TL;DR

Researchers from KAIST and NYU have cracked the code on how AI agents can "remember" lessons from one programming domain and apply them to completely different ones. By shifting focus from raw code traces to high-level Insights, their Memory Transfer Learning (MTL) framework boosts performance by up to 8.3%, proving that for AI agents, process is more important than syntax.

Motivation: Why Coding Agents Stay Stuck in Silos

In the current landscape of AI software engineering, we have "specialists." An agent might be great at competitive programming (LiveCodeBench) but fail miserably when asked to fix a real-world GitHub bug (SWE-bench).

The problem isn't a lack of data; it's a Memory Wall.

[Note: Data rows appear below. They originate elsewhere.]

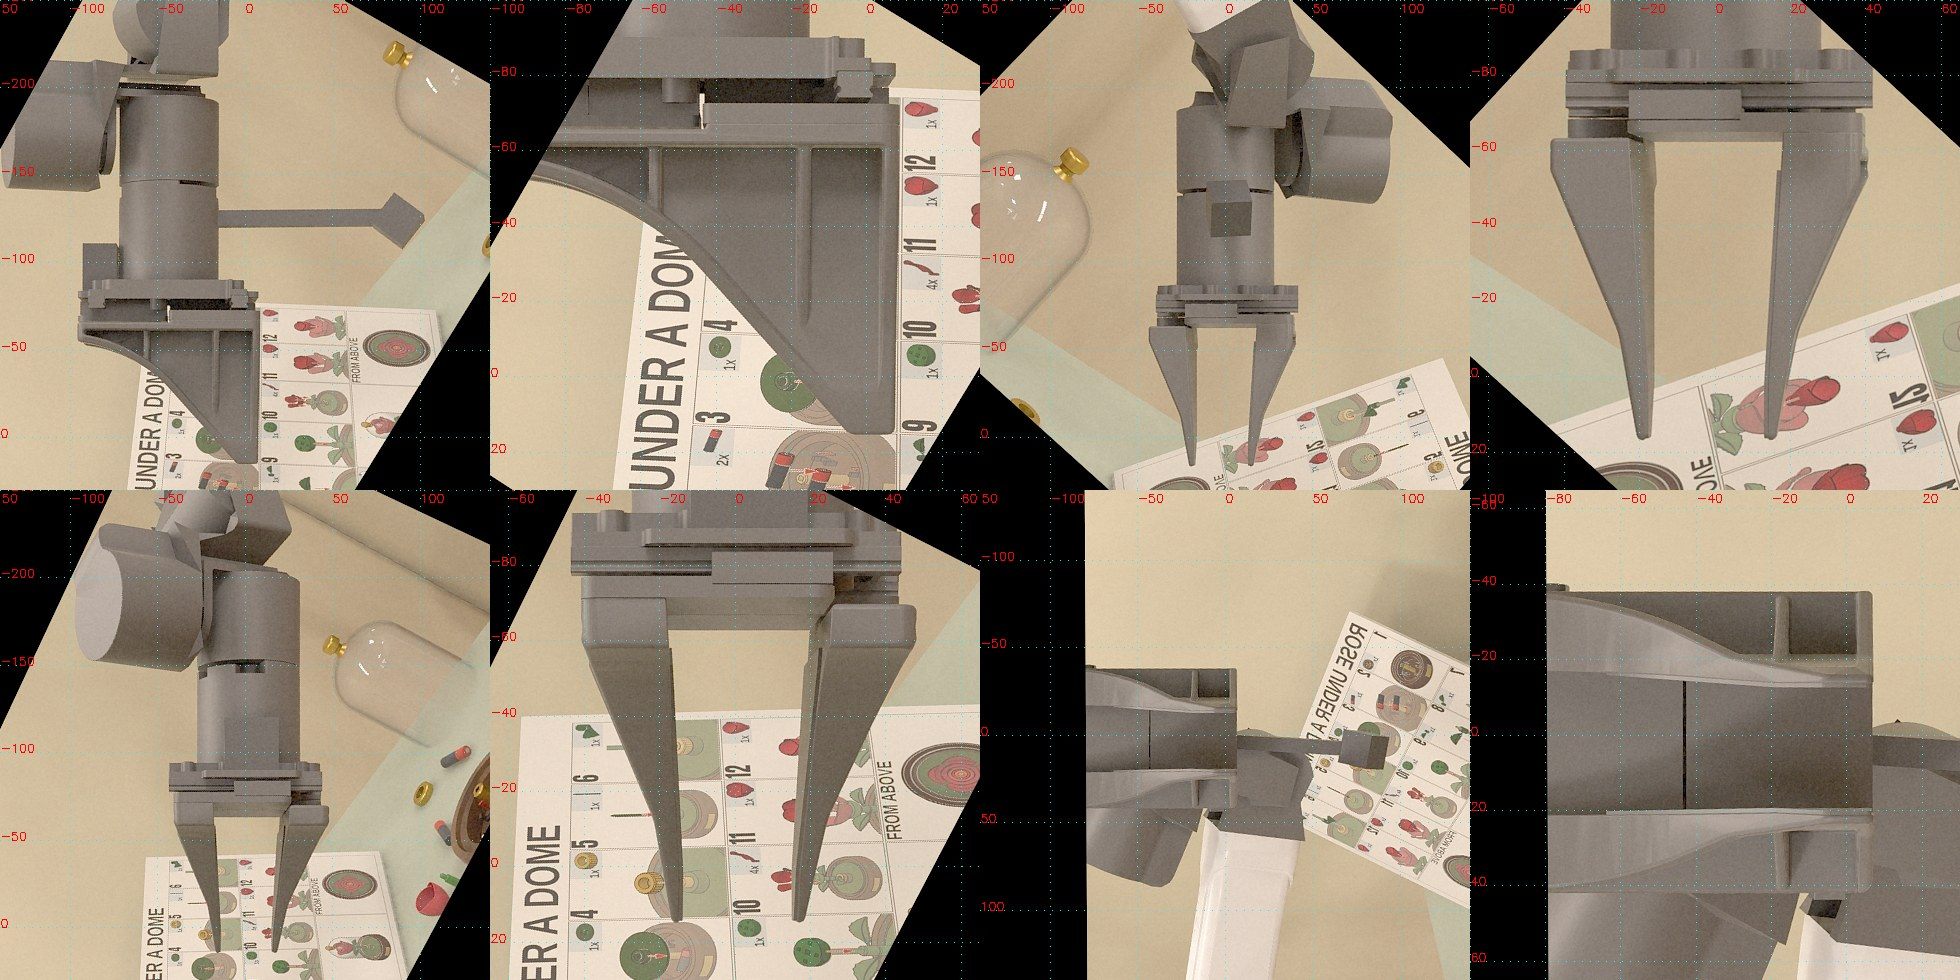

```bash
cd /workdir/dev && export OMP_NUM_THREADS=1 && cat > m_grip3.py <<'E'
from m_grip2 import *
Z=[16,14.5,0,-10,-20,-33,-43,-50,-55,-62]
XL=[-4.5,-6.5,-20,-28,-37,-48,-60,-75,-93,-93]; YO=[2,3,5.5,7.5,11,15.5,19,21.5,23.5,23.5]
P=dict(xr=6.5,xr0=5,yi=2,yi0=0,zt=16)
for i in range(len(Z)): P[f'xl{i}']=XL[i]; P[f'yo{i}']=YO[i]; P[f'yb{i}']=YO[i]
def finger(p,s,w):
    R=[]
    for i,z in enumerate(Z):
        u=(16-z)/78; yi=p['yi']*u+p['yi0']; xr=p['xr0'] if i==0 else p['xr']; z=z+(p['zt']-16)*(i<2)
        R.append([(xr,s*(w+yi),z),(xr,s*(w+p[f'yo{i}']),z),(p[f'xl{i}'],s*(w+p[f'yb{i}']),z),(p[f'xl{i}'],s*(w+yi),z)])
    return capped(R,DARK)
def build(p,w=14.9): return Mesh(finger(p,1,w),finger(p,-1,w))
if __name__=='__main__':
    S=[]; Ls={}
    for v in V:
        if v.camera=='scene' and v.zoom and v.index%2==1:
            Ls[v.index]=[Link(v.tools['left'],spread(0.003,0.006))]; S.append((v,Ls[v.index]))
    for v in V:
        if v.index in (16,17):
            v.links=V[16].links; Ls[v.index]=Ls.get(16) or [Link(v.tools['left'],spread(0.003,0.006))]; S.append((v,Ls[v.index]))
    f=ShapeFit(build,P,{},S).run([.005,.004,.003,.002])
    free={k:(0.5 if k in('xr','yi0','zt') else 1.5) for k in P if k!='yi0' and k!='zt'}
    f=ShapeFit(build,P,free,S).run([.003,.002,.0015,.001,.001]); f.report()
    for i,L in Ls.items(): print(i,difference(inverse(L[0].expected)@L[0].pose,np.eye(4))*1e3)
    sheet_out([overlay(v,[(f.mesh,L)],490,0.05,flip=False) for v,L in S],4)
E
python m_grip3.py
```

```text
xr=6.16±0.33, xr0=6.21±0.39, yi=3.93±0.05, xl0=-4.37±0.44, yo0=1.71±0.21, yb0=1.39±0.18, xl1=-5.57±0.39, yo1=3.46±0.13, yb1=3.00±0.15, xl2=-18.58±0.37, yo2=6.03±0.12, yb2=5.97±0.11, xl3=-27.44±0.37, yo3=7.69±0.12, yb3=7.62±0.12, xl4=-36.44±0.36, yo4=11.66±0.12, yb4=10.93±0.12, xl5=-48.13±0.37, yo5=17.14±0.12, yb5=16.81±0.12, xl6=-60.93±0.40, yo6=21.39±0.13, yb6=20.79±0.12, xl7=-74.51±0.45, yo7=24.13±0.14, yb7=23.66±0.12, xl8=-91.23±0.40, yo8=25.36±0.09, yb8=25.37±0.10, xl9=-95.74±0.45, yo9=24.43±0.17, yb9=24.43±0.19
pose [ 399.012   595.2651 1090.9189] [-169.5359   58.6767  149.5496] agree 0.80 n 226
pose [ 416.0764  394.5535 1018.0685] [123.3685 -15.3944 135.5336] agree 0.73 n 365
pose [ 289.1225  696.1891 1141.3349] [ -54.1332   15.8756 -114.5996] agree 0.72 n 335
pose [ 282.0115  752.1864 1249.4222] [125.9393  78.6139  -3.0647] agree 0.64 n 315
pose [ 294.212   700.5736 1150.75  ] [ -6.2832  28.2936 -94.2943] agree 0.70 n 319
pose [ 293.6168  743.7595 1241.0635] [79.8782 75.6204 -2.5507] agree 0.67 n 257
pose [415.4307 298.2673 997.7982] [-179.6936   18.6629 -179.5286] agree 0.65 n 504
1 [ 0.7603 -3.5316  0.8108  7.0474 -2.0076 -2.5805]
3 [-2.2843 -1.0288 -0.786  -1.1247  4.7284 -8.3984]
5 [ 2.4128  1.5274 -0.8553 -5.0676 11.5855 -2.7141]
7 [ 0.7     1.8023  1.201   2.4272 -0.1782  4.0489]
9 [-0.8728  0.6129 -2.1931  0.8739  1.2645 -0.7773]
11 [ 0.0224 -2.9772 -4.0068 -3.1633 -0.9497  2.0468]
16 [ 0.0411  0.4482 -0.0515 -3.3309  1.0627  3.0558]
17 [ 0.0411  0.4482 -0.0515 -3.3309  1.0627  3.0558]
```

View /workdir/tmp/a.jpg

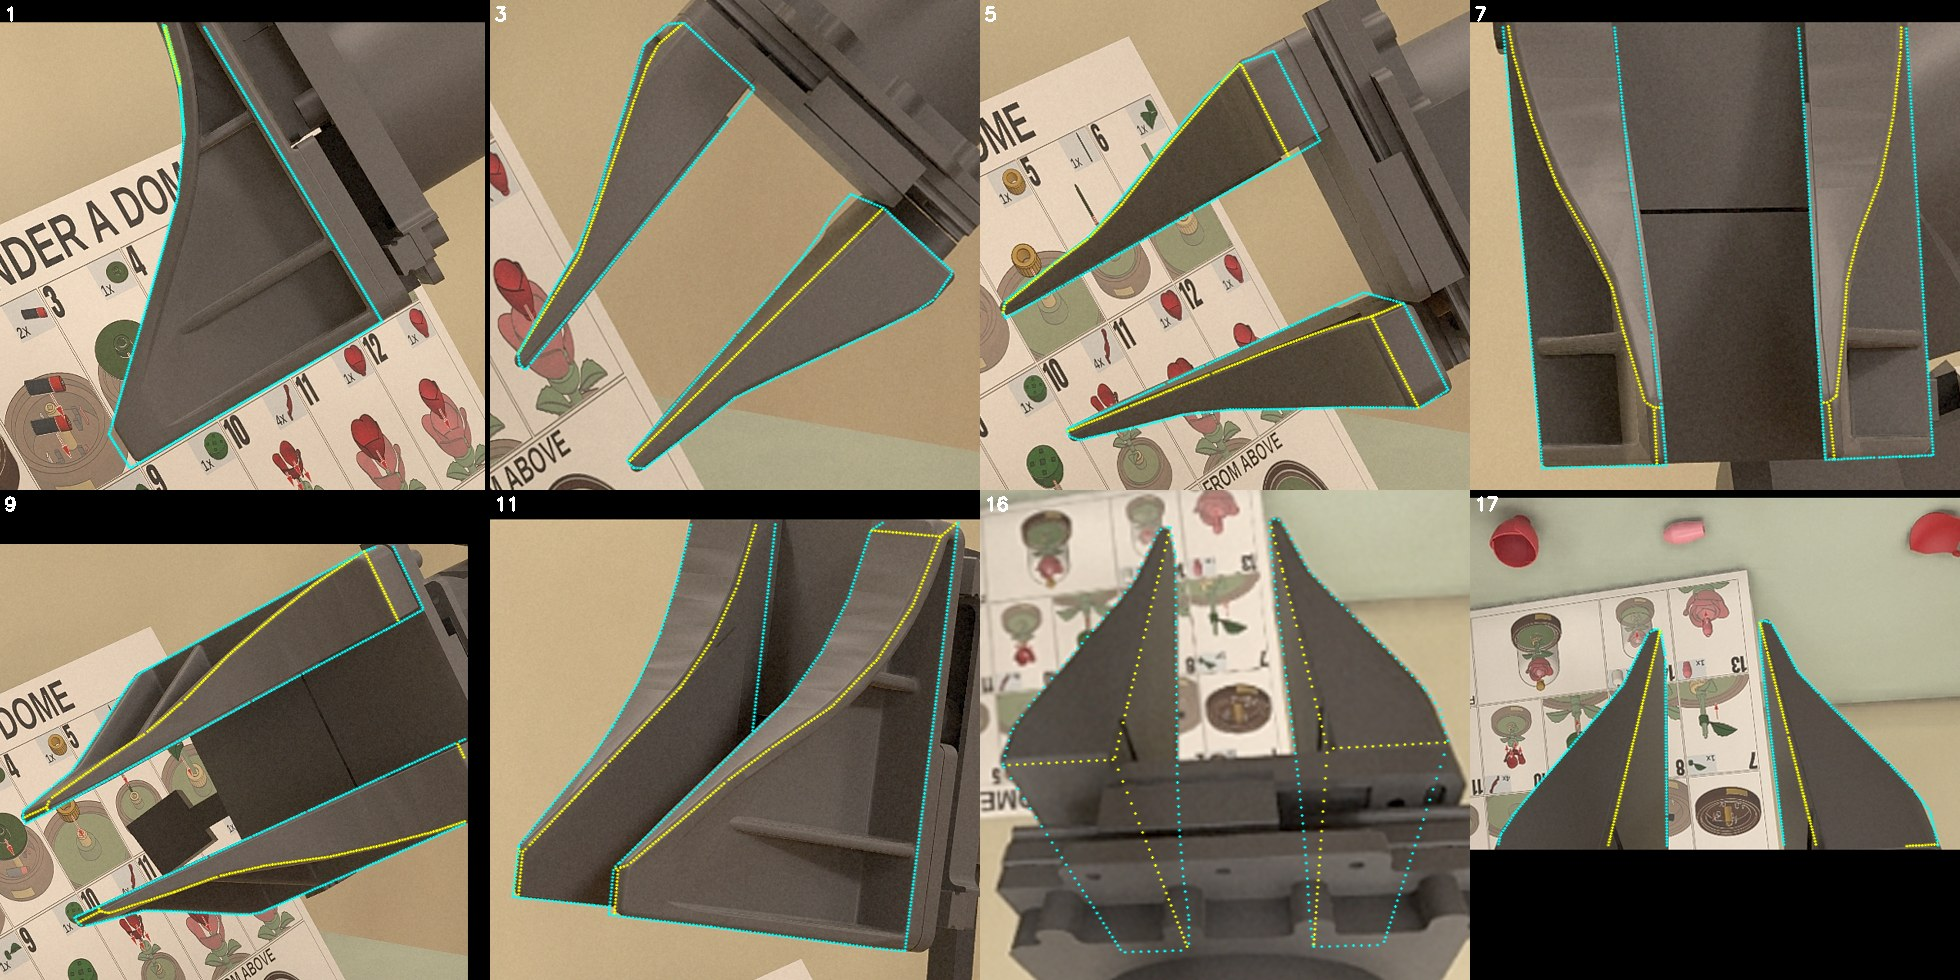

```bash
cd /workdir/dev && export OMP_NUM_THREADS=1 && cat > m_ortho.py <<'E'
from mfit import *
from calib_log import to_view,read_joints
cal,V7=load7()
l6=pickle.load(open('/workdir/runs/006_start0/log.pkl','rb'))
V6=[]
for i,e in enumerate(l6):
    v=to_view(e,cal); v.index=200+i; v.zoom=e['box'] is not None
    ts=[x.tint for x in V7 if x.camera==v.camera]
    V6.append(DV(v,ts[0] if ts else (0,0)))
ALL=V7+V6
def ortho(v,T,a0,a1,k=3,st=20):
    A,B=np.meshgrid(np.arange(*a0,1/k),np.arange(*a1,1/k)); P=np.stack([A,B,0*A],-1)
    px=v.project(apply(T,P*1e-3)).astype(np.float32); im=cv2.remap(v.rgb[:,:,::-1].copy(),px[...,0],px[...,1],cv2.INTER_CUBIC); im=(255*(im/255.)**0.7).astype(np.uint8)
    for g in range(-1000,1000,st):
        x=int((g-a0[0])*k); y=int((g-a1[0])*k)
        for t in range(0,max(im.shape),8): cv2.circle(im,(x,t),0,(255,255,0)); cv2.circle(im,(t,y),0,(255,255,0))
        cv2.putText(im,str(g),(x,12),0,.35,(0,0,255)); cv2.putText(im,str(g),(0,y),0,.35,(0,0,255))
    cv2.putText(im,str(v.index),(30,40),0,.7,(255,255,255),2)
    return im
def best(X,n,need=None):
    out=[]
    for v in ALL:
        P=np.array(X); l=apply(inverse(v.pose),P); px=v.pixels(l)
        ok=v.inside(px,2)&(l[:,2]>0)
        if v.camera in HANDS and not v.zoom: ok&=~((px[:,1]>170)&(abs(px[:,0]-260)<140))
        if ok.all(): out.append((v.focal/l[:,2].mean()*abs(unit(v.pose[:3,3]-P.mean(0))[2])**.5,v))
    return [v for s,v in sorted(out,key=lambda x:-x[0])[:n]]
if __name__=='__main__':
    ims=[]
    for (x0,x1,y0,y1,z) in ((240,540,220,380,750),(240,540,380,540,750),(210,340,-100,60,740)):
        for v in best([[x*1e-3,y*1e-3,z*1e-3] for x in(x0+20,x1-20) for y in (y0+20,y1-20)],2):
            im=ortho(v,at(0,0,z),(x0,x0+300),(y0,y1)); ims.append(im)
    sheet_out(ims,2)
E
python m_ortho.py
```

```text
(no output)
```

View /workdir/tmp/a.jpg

Most agents only learn from their own successes and failures within a single domain. They fail to realize that whether they are writing a sorting algorithm or fixing a Django backend, the "Meta-Knowledge"—things like "always verify with a dry run" or "check file headers before editing"—remains identical.

Methodology: The Abstraction Spectrum

The authors investigated which type of memory transfers best. They categorized memory into four levels of abstraction:

1. Trajectory (Low Abstraction): Raw command-level logs.
2. Workflow: Extracted sequences of successful actions.
3. Summary: Natural language descriptions of why a task succeeded/failed.
4. Insight (High Abstraction): Task-agnostic principles for future problem-solving.

Figure 1: From concrete traces to abstract insights—the hierarchy of memory formats used in the study.

The "Insight" Advantage

The study found a direct correlation between Abstraction and Transferability. Low-level Trajectories often caused "Negative Transfer" because the agent would blindly copy-paste commands (like R-language syntax into a C++ environment). Insights, however, act as behavioral guardrails.

Experimental Battleground: Scaling Beyond Benchmarks

The team tested MTL across 6 heterogeneous benchmarks using models like GPT-5-mini and DeepSeek V3.2.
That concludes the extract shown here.